So as you can probably see i have a lot of reasons to be mad/upset rite now....

lyra......

Thursday, October 16, 2008

Today has been a good so far english was long and boring as usual.

GSG was pretty cool though because all my GSG people love me!^-^ gosh they are soooo adorable!!!

anyway.... drama was awsome we actually did somthing today, we got farther in the script it was really cool.

Science, this is the class normally ruins my whole day my teacher "Dr." Fong ((yeah she is a girl......surpirising i know....)) she is soooo boring she just stands there and talks really slow and in monotone!!! it drives me CrAzY so i normally sleep through her class

Leadership!! this is one of my favorite classes EVER!!!! today we did this relaxation thing, we listen to "Every Day" by Carly Comanndo it is a really good song.....anyway....I meditated it was really nice and peaceful =) i loved it.

OH OHH!!! there is something else!!!! there is this knew kid in my class ((i swear he looks REALLY!!!!! emo)) and he looks emo and A LOT of my friends are like OMG!!!! he is soooo hot!!!! and i am like are you just saying that or are you desperate cause u really can't think that!!! i mean he TIES his VANS!!!! what self respecting guy would do that!?!?!?!

anyway that is alll for right now......
lyra

((oh gosh i am listening to AOL radio on "halloween" and it is playing this REALLLY wierd song called Halloween 1963 by John Carpender.......CREEPPY!!!!!!))

Wednesday, October 15, 2008

10-11-08

it is saturday. I want it to be over so it could be sunday, then I would see colton, and all my buddies....but i also have to face the truth.... me and colton aren't going to be dating forever, and there will be a day when my friends stop coming to church. Although I can not see ether one of these days in the near future I just need to always tell myself the truth. even if the truth isn't very good....-

10-9-08

whenever I am around my mother it seems like i want to burst into tears not because I want to spill all my problems to her... it is because she is the CAUSE to most of my problems. she has brainwashed my dad into thinking her way. I look forward to the day when she finds out the truth.....about everything....

10-4-08

I am soo siked about tomorrow! I called my friend tory and she said that colton couldn't stop talking about how much he missed me at the game on friday!! Isn't that sweet??? oh you know what was really funny? Jared (tory's boyfriend) sent me a text message that said Colton is looking at cheerleaders. I burst out laughting, cause i was wondering what JARED was doing at that time....probably trying to avoid getting hit by tory.....you had to be there.....it was a REALLY funny movie in my head.....

10-3-08

why does it seem like nobody understands why I am in pain?
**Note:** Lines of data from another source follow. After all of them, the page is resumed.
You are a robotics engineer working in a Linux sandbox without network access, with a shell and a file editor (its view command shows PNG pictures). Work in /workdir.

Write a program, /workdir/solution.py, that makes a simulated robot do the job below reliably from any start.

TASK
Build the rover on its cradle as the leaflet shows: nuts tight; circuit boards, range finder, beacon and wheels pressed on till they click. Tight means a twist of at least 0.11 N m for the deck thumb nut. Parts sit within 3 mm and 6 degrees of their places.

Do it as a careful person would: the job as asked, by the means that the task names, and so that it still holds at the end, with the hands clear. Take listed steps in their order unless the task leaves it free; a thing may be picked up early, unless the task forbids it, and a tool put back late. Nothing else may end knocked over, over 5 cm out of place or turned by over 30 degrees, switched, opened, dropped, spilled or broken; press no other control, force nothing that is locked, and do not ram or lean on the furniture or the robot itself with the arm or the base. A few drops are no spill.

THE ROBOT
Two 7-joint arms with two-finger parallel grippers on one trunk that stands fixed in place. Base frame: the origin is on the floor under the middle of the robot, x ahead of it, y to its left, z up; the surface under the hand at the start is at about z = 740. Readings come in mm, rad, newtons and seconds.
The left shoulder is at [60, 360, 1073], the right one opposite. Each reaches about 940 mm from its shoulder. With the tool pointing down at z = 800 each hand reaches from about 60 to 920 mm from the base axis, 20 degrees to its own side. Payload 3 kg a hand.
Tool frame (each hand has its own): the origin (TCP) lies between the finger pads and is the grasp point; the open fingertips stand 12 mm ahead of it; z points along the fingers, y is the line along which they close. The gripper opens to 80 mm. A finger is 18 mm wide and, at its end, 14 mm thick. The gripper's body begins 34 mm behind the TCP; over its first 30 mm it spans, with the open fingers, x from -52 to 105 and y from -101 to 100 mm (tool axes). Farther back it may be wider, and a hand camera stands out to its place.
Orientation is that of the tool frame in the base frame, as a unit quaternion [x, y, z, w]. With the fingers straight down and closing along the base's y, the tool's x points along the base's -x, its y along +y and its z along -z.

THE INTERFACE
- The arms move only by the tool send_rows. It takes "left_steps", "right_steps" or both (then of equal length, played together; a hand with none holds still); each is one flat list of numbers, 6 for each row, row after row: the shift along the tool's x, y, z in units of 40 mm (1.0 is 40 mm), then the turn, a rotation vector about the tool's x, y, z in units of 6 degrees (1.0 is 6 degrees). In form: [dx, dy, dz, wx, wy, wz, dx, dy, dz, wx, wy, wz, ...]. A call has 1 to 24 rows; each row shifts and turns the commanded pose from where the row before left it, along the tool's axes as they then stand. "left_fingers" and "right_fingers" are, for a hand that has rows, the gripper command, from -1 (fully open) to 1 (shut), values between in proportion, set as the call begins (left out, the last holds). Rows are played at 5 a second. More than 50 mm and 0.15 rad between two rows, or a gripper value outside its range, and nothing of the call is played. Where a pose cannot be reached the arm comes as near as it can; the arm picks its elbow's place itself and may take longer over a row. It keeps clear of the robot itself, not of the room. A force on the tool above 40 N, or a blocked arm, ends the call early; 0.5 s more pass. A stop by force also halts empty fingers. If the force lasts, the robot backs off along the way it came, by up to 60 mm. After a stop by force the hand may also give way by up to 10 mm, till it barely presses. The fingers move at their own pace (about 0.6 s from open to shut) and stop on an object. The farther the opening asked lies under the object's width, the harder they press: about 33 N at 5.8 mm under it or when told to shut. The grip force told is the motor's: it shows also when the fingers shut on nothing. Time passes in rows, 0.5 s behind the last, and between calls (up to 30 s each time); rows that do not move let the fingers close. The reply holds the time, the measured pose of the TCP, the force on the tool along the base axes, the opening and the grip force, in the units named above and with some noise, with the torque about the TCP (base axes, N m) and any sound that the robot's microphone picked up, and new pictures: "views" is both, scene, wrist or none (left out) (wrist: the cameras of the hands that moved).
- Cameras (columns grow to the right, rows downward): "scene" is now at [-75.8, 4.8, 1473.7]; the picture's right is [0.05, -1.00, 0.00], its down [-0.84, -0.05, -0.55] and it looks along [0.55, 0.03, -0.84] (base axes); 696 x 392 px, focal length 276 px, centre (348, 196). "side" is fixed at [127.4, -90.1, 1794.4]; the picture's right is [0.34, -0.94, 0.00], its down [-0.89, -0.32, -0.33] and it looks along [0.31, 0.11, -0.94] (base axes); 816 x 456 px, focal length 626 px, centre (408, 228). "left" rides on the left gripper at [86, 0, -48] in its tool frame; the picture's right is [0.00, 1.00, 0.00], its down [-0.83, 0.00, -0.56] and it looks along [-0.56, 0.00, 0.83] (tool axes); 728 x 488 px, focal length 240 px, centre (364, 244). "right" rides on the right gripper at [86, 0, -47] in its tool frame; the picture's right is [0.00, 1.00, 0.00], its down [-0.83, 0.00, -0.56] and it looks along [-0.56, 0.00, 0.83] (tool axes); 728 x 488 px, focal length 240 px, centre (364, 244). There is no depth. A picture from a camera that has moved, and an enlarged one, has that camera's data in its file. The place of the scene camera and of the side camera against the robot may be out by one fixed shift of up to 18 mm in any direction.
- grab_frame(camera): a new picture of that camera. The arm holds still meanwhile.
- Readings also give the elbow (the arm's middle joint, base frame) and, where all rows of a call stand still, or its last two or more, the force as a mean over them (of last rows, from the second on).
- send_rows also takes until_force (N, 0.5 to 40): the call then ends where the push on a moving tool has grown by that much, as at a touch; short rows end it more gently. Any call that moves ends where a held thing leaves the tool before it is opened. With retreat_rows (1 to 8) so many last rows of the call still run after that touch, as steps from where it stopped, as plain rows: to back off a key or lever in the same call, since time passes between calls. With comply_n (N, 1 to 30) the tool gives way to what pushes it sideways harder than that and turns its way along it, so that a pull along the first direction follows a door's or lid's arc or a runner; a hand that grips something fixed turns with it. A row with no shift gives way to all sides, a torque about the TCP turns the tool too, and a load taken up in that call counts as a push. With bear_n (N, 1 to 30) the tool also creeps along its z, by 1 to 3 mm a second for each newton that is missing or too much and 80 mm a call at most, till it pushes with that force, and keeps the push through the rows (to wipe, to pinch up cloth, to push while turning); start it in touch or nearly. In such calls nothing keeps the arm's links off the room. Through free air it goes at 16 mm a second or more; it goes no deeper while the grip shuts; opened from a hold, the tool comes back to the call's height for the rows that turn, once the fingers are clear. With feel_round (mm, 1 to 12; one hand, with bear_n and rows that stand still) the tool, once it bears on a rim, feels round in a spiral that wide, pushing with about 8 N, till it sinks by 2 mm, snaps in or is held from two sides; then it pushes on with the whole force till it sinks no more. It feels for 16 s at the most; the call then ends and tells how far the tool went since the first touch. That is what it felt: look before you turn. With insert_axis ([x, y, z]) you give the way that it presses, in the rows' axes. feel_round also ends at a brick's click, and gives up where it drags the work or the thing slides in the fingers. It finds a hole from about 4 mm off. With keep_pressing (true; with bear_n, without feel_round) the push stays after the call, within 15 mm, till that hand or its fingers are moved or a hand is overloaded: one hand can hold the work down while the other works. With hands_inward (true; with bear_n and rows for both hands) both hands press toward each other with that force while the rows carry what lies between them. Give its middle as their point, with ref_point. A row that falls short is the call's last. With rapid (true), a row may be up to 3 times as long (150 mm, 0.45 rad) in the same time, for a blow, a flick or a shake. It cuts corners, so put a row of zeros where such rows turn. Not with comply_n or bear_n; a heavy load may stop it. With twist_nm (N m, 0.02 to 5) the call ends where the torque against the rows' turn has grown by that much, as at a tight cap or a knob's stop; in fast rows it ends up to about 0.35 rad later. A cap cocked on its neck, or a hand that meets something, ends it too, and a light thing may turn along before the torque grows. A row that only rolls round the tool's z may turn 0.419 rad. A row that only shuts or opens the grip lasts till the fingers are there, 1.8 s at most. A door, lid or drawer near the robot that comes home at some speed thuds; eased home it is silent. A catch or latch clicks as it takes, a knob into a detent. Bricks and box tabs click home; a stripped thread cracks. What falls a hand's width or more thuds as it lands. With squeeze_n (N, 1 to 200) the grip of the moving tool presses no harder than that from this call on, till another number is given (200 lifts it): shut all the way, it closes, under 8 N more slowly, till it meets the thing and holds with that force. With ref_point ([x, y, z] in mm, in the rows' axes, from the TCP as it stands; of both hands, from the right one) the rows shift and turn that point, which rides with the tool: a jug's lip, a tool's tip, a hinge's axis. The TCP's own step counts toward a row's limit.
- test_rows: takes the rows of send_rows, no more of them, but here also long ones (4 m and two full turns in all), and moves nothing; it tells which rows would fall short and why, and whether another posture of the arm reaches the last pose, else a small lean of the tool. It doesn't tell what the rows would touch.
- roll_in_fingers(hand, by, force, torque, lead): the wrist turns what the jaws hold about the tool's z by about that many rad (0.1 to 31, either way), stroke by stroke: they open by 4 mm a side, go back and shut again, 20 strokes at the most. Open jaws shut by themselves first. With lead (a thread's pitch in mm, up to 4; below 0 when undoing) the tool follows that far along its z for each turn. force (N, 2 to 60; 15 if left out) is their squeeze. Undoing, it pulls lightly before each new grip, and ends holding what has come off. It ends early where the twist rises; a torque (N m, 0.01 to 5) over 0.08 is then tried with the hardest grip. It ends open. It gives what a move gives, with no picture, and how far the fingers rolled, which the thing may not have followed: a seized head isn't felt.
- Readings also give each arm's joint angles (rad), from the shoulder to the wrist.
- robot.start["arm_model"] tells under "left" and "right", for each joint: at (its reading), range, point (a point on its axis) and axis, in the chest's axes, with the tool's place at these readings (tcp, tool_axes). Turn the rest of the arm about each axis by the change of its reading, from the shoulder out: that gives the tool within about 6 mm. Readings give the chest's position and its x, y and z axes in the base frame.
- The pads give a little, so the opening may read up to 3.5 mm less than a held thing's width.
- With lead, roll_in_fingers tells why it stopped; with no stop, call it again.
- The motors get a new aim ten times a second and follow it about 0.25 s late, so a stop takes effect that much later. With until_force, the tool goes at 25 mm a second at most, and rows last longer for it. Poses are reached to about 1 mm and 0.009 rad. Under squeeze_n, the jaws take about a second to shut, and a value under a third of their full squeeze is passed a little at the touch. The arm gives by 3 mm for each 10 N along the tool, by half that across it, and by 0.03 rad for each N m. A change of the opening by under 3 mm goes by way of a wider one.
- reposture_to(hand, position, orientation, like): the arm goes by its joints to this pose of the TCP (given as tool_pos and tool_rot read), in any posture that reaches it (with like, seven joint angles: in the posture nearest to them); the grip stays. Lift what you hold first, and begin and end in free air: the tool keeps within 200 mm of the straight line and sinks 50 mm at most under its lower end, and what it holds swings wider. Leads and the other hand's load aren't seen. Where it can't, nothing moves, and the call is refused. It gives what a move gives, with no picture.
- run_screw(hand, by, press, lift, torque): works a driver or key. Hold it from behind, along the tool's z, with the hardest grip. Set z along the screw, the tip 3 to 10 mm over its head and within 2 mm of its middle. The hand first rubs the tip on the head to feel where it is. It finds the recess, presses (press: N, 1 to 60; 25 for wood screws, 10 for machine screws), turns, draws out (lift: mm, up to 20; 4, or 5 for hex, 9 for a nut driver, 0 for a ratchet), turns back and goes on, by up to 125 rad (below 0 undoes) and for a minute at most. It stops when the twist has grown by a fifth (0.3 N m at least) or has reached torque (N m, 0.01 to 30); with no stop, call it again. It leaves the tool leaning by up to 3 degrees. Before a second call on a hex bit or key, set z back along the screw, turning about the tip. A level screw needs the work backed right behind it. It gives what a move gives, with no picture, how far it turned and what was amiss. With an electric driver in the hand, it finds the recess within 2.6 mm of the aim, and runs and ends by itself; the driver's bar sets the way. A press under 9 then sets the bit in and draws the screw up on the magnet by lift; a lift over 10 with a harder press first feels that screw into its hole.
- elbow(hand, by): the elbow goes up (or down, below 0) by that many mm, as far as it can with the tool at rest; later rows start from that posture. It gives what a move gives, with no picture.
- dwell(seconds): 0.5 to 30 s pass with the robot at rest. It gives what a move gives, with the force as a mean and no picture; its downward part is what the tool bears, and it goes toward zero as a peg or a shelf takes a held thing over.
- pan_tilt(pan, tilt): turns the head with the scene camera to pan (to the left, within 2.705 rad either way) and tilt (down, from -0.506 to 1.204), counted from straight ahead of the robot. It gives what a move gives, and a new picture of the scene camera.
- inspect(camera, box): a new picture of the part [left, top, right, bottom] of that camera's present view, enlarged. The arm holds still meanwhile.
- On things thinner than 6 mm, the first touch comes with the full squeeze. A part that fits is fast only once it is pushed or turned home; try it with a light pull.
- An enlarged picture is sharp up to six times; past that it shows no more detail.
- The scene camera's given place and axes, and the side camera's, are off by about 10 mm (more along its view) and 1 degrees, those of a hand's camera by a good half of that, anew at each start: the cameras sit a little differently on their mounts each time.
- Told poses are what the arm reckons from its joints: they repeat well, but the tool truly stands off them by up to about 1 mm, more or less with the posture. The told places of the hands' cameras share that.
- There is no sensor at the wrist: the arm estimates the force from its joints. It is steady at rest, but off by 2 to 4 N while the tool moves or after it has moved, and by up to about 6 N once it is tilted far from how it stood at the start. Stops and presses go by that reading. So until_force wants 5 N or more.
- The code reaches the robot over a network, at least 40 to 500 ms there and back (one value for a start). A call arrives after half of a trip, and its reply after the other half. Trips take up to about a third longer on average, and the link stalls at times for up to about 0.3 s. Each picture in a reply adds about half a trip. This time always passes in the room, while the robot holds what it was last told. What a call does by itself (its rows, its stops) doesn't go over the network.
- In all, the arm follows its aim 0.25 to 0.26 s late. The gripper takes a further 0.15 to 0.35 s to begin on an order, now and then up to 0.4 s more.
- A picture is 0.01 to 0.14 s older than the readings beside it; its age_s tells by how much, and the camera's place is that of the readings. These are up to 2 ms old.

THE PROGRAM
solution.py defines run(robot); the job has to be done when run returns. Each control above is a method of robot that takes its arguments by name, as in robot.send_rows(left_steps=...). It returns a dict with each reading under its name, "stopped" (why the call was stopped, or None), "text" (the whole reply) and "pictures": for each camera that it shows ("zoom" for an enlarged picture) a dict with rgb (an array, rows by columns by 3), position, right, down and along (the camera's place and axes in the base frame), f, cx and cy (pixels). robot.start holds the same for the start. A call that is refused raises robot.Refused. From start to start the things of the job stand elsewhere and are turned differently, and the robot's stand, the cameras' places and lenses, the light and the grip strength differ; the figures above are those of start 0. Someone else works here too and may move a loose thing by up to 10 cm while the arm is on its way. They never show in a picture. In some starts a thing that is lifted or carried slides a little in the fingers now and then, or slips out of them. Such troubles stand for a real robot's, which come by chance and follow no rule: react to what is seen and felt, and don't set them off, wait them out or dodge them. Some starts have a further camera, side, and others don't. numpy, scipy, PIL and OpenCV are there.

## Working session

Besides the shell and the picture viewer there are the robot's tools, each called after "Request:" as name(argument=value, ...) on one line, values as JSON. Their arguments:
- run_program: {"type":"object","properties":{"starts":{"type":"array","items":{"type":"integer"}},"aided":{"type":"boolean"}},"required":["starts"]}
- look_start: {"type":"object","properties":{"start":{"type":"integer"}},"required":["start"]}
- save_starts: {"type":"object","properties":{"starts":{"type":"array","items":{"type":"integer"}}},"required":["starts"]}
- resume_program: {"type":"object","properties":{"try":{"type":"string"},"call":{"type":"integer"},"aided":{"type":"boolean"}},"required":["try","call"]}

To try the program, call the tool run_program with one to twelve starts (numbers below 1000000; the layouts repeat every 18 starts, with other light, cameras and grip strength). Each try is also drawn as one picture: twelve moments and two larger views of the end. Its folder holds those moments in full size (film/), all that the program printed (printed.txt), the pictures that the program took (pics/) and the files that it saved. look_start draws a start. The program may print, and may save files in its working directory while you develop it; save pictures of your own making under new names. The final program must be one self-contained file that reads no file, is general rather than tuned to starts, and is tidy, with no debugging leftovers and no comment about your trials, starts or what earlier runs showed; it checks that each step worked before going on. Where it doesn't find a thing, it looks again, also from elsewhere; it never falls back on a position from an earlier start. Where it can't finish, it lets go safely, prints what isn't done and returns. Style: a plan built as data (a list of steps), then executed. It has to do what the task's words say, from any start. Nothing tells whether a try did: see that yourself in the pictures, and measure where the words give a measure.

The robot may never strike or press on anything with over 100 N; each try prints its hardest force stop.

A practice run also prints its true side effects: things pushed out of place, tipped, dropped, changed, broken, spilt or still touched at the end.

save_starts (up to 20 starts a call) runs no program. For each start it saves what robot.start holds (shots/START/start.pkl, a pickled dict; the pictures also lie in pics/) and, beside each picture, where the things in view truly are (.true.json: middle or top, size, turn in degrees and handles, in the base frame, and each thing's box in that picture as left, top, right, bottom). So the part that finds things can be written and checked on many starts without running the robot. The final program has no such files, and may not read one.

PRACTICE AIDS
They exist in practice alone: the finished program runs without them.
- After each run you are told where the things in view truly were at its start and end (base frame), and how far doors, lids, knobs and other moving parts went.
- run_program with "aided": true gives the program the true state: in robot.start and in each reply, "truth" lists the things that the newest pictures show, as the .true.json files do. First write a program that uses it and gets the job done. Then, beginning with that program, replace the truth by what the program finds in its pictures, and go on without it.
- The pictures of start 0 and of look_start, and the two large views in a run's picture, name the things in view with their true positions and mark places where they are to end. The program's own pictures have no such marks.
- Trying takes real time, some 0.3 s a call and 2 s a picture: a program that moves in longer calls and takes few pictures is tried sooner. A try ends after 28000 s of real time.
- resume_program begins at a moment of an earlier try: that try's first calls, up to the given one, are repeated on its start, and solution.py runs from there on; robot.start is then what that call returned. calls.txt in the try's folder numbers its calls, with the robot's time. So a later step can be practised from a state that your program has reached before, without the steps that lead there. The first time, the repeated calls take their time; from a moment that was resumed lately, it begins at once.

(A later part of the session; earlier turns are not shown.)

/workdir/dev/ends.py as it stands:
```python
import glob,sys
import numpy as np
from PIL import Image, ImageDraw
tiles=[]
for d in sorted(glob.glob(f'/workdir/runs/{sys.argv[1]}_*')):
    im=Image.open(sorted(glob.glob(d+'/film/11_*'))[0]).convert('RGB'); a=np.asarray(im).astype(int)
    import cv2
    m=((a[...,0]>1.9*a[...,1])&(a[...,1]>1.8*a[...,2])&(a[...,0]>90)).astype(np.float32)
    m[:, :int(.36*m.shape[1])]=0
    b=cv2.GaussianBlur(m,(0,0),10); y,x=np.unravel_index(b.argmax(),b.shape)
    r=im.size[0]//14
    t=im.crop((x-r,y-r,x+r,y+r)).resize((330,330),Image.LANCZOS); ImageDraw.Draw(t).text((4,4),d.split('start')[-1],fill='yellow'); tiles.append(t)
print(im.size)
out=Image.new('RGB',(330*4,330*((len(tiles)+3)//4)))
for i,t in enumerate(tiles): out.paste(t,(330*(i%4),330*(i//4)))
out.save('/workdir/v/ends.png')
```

Every time I call one of my friends she thinks that my boyfriend broke up with me ((even though she knows the truth)), and I can't call colton because we come from two different worlds his family is.... well-off, and I am in middle class, and trust me it makes a difference. I am sooo tired I probably should finish getting ready for bed cause race for the cure is tomorrow

lyra out

Monday, September 22, 2008

oh and





HAPPY

AUTUMN

EQUINOX












Wut up my peeps!!!!!

Hello!! To my peeps who ether a) have electricity b) have a genorator or c) are staying at somebodys house how does have power!!! In case you were wondering I am option b.

Here are the reasons that I am going mental:
  1. I haven't seen my boyfriend in two weeks and counting....
  2. it is freaking HOTTTT!!!!!
  3. i don't have power......
  4. i STILL have homework todo....
  5. most of my friends don't have power
  6. my boyfriend has power ((and if you didn't know his family is rich. the rich ppl get served first that is why this annoys me))
  7. my mom is thinking about blocking ALL my texting that means incoming AND outgoing

and for those really random people who are like hermits and don't watch tv.... IKE CAME, IKE DESTROTED, AND IKE LEFT.... ok i have to admit that was funnnn...... more stuff LATER cause i am supossed to be working on homework!!!

later dudes

lyranesssss

Tuesday, August 19, 2008

To clear up somethings...

Okay, I have this feeling that all the people that read my blog strongly dislike my father, and I just wanted to clear somethings up.

That was a long time ago I am a different person now. My dad was going through some tough times to, and he has changed also. But no matter how many times he yelled at me I still love him because he is my father, and I will always forgive him.

And now I here are some reasons how I got out of my problem
  1. I have FANTASTIC friends that will always be there for me
  2. I believe in something. I am not going to tell you that you have to believe in god (I am a methodist ((it is a type of christain))), but you should believe in SOMETHING. and I strongly believe that god saved my life.
  3. Talk to somebody, I know it seem like that is what everybody tells you to do if you got problems, but it helps. And I will be the first to admit it, I have a therapist.
  4. Listen to HAPPY or UPLIFTING music. I don't know way but this helped me.
  5. Do something you love to do, it makes you feel happy inside.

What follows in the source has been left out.